Chi eravamo e chi siamo sono la stessa persona?

L’autrice sa spiegare questo “doppio”, così difficile da definire e delimitare, in modo chiaro, incredibilmente semplice, capace di tramutare le immagini e le sensazioni in parole:

“Quella ragazza là, capace di manifestarsi a cinquant’anni di distanza e di provocare un tracollo interiore, è dunque ancora nascosta dentro di me, da qualche parte, irriducibile. Se il reale è ciò che agisce, produce degli effetti, secondo la definizione del dizionario, questa ragazza non è me, ma è reale in me. Una sorta di presenza reale”( in corsivo nel testo).

Un romanzo tentato più volte e realizzato solo molto dopo perché è difficile ripercorrere i fatti che caratterizzano momenti di crescita, di passaggio, animati dall’ansia giovanile che nel frastuono e nell’euforia del vivere frastornano al punto di vivere senza averne la completa consapevolezza, ma ne segnano profondamente il percorso. In questo ritorno all’altra lei, in quel lontano ‘58, c’è la forza e il coraggio di guardare senza filtri, per accettare o meglio fare pace con se stessi, per liberarsi di un fardello riposto nella memoria, ma che c’è e probabilmente fa male, e non solo: “Mi domando cosa possa significare che una donna si metta a ripercorrere scene risalenti a più di cinquant’anni prima alle quali la sua memoria non può aggiungere niente di nuovo. Quale convinzione la sostiene, se non quella che la memoria sia una forma di conoscenza?”

E in un passo precedente:

“Ho voluto dimenticarla anch’io, quella ragazza. Dimenticarla davvero, ossia non avere più voglia di scrivere di lei. Non pensare di scrivere di lei, del suo desiderio, della sua follia, della sua idiozia e del suo orgoglio, della sua fame e del suo sangue prosciugato”.
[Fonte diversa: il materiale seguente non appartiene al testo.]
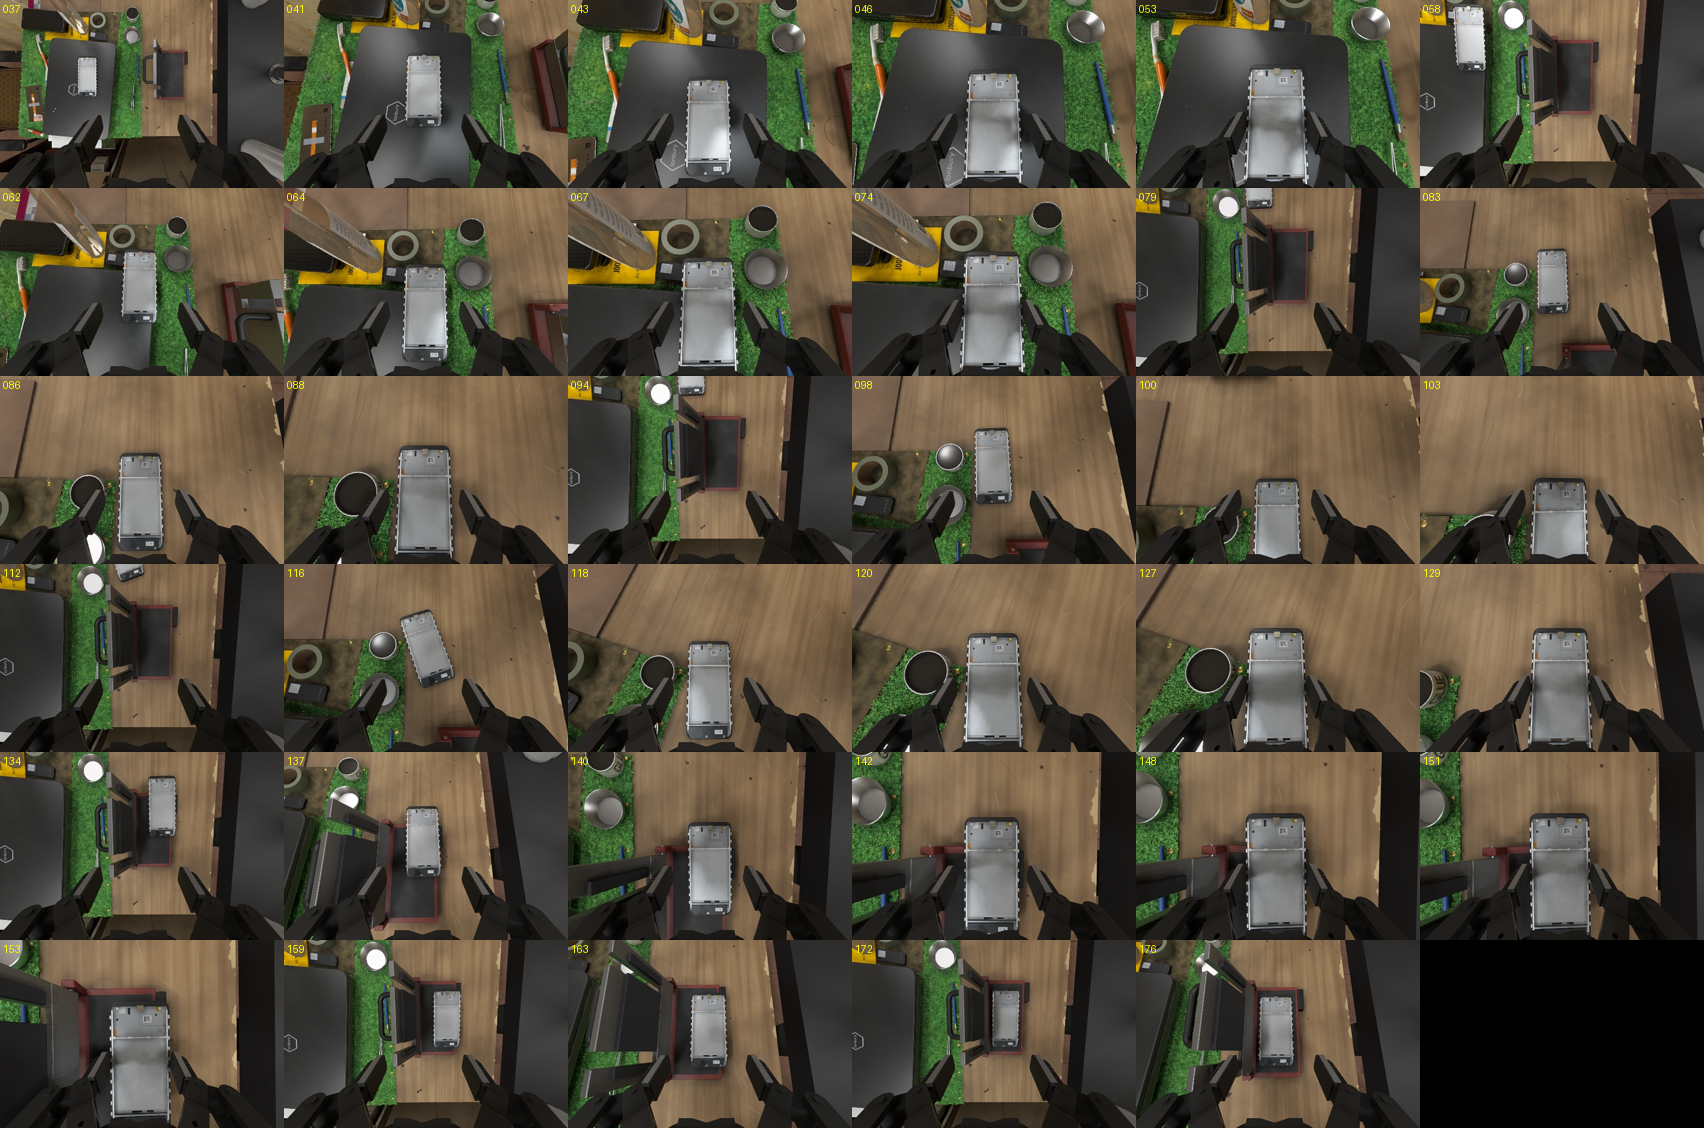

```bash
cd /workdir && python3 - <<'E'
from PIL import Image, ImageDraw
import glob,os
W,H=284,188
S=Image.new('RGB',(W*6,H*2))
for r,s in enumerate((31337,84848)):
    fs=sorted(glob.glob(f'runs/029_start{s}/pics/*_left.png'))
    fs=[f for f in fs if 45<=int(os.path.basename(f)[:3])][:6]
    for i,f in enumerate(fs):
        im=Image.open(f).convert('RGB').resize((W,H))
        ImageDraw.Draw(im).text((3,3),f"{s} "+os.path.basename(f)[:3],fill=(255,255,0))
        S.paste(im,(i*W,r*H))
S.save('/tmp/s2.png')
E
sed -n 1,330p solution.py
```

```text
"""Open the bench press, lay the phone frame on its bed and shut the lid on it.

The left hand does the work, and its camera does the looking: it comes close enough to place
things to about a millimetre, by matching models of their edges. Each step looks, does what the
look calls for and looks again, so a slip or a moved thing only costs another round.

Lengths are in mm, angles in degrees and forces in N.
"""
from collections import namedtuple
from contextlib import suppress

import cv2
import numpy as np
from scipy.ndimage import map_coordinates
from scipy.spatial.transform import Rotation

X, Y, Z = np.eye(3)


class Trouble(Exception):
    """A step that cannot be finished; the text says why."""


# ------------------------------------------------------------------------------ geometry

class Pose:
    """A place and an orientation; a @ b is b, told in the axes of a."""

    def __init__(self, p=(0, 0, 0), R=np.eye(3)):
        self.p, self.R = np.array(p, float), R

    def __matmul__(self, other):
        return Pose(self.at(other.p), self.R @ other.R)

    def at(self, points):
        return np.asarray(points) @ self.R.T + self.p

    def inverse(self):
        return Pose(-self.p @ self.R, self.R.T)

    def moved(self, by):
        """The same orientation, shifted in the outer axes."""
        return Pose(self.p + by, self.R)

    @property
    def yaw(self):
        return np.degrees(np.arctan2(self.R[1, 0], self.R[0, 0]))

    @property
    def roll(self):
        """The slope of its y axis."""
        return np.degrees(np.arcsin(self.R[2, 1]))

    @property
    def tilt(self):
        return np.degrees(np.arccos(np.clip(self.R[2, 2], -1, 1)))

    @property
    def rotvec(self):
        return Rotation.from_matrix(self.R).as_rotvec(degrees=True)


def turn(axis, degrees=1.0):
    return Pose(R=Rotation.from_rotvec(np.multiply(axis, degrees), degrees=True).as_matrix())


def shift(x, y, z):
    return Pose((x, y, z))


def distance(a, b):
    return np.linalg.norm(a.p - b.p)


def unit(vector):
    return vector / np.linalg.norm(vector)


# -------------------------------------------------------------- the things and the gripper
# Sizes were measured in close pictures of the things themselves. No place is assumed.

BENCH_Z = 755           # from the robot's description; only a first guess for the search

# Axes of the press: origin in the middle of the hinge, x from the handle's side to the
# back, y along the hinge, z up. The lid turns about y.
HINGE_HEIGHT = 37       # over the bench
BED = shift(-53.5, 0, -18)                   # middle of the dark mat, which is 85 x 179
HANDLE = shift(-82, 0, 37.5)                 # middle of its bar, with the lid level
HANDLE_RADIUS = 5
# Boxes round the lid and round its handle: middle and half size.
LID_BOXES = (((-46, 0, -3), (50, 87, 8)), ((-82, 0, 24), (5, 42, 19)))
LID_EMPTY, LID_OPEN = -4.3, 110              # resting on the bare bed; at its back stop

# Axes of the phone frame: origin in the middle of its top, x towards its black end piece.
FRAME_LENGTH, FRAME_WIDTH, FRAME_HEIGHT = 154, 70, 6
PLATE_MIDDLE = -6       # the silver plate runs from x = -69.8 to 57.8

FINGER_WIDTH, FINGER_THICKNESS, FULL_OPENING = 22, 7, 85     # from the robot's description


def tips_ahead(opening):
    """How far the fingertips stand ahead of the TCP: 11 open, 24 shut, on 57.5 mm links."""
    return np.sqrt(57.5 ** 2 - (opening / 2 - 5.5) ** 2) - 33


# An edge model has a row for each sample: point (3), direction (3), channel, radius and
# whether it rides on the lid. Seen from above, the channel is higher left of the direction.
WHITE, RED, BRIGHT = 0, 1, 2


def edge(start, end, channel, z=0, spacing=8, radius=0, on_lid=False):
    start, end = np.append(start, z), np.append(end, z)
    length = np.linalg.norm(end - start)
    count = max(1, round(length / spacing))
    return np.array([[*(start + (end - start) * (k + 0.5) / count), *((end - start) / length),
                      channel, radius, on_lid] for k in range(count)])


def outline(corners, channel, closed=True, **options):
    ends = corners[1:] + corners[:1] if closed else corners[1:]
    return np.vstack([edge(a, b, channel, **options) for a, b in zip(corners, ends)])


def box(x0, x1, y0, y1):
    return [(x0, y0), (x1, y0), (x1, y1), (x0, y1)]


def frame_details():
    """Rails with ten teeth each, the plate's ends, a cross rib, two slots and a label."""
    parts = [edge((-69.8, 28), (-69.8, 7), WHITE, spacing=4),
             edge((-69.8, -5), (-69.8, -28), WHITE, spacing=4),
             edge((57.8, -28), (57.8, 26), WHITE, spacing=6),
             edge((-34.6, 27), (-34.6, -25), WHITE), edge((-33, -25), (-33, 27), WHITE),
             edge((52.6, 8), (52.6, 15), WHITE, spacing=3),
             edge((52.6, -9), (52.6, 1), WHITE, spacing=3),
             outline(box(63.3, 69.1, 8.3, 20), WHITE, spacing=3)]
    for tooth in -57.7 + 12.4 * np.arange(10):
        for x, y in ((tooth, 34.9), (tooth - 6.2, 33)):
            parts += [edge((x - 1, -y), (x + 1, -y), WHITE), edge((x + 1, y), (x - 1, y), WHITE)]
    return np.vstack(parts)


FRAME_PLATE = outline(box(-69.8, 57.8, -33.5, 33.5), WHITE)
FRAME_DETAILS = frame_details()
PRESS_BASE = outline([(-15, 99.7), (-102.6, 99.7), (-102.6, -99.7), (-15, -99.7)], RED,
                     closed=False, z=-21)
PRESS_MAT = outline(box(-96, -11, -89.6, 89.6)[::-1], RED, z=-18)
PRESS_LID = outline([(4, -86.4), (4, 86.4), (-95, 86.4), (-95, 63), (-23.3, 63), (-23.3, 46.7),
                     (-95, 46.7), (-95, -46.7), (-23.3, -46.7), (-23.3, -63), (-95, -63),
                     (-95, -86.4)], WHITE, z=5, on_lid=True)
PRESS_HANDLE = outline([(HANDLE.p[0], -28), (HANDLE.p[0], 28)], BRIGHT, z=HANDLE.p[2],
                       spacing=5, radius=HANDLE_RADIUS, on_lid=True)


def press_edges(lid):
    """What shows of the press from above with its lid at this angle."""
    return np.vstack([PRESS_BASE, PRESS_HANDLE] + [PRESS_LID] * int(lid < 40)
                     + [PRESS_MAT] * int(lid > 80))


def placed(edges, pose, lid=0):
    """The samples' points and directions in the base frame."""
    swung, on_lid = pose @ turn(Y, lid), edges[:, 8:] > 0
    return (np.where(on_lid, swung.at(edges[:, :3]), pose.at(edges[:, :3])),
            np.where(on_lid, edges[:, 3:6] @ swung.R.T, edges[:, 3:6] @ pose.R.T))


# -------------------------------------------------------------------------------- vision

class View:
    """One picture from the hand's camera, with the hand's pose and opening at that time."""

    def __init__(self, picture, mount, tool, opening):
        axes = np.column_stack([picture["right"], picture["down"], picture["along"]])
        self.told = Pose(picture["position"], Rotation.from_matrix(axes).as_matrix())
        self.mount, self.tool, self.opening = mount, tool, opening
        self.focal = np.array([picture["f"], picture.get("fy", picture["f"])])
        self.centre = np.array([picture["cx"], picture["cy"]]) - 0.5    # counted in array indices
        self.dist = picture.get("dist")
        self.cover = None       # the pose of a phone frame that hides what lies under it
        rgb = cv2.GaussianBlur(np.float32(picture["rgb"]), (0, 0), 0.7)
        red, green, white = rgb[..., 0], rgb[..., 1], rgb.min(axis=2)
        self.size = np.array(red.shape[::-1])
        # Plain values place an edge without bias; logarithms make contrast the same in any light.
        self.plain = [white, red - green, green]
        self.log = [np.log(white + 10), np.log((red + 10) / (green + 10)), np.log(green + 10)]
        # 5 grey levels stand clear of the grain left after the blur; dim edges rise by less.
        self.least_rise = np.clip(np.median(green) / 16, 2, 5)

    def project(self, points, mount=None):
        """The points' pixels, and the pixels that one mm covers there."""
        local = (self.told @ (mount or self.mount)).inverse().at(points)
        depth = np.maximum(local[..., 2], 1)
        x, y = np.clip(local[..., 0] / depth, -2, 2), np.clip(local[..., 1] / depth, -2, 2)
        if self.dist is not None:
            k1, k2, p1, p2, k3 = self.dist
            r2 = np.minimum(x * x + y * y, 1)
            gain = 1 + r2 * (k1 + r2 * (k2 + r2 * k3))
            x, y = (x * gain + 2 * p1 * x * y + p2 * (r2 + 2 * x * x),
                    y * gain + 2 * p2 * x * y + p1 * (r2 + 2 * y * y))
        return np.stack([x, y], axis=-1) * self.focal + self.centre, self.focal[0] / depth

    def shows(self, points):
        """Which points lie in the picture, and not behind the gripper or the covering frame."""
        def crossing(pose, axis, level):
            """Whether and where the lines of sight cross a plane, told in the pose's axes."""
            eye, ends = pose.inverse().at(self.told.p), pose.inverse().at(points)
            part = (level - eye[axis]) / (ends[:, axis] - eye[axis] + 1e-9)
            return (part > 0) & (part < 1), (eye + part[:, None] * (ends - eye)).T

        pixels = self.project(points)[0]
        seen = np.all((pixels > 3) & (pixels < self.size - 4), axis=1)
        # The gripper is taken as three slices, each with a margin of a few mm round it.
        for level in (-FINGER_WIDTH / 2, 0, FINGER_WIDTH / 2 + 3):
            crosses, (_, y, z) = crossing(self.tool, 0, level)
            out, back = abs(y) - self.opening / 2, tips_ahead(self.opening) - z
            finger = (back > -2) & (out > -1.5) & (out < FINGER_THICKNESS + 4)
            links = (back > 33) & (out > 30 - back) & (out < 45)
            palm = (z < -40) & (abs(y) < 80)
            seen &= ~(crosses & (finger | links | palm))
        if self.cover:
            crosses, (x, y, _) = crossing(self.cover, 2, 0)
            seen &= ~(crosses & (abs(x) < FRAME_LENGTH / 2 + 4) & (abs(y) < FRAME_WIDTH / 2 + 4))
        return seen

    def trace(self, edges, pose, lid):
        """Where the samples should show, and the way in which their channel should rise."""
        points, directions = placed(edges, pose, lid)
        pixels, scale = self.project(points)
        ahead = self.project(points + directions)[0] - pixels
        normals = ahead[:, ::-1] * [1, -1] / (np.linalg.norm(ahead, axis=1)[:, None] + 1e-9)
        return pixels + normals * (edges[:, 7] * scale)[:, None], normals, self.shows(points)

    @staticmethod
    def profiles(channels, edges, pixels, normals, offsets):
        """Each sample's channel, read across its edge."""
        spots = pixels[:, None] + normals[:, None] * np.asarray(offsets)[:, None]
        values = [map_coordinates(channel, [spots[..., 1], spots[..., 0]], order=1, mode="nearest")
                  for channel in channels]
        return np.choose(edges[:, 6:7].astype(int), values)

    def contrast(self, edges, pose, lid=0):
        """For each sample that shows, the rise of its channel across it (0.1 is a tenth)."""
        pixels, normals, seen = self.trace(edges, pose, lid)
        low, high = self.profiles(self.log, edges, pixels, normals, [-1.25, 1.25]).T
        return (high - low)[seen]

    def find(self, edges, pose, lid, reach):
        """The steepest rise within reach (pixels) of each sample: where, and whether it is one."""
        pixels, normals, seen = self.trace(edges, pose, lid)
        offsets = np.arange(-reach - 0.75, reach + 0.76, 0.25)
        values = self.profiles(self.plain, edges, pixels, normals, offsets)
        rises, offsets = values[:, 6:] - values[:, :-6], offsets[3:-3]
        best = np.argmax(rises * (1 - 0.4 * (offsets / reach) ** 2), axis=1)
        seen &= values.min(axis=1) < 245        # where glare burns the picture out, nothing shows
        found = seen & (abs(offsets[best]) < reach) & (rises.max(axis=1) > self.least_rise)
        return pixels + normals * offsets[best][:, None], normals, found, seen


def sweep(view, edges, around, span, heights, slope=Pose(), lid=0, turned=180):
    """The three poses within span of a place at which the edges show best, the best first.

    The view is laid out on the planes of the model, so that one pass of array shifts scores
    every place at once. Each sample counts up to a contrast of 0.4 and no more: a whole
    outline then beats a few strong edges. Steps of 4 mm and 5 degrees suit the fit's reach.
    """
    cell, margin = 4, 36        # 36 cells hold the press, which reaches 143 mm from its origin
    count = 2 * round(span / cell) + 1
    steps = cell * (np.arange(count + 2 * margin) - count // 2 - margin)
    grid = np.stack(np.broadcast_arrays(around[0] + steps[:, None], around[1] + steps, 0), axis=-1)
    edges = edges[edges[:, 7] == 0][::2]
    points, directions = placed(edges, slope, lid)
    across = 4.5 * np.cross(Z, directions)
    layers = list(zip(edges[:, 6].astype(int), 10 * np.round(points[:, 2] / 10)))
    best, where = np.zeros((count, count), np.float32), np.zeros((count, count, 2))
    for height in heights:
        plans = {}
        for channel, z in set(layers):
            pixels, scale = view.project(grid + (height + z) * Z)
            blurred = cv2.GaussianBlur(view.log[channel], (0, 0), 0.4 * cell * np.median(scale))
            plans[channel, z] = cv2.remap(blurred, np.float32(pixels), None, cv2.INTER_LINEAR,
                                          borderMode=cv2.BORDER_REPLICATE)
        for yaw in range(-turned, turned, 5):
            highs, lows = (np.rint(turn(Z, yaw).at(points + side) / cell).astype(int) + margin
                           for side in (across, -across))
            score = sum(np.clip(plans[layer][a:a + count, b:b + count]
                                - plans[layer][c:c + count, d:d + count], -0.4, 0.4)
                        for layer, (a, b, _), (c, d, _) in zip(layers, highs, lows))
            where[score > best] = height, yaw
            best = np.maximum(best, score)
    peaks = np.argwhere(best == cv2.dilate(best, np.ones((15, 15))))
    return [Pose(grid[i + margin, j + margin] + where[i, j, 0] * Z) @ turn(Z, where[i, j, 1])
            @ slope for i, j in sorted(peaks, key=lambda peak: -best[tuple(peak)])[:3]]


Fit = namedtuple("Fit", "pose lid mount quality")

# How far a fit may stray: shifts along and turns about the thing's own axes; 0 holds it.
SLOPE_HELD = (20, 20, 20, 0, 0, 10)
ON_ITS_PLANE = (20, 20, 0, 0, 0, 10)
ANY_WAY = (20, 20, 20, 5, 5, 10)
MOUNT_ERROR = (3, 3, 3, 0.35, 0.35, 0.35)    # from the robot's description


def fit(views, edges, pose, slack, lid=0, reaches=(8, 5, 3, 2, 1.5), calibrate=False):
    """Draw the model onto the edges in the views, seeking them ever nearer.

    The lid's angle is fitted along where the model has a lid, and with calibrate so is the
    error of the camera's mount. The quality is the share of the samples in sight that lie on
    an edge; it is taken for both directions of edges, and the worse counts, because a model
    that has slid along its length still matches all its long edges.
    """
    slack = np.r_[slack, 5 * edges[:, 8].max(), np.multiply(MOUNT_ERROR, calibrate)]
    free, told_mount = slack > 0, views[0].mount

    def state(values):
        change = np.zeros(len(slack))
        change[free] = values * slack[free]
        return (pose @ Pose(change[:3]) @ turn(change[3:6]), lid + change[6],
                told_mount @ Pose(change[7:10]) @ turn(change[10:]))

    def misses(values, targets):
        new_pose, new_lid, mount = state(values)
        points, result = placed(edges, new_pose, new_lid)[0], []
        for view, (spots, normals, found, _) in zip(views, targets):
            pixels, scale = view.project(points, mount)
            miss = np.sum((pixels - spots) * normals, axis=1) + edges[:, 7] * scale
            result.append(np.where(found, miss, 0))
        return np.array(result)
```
“E quale desiderio c’è, oltre a quello di capire, in questo accanirsi a cercare, tra le migliaia di nomi, verbi e aggettivi, quelli che diano la certezza – l’illusione – di aver raggiunto il più alto grado possibile di realtà? Se non la speranza che tra questa ragazza, Annie D., e qualunque altra ci sia almeno una goccia di somiglianza?”

Un testo quello della Ernaux dove l’analisi del ricordo è sempre suffragata dal “reale” dalle foto, dalle lettere, dalle pagine del diario della ragazza del ‘58; è un testo capace di dare risposte non solo alla protagonista ma anche a tutte le giovani donne e a tutte quelle che ripercorrendo tasselli importanti, dirompenti del proprio vissuto, possano ritrovarsi e ritrovarvisi.

“A che scopo scrivere, se non per disseppellire cose […] che sia una cosa che possa aiutare a comprendere – a sopportare – ciò che accade e ciò che facciamo?”

Salvina Pizzuoli

dello stesso autore “Gli anni”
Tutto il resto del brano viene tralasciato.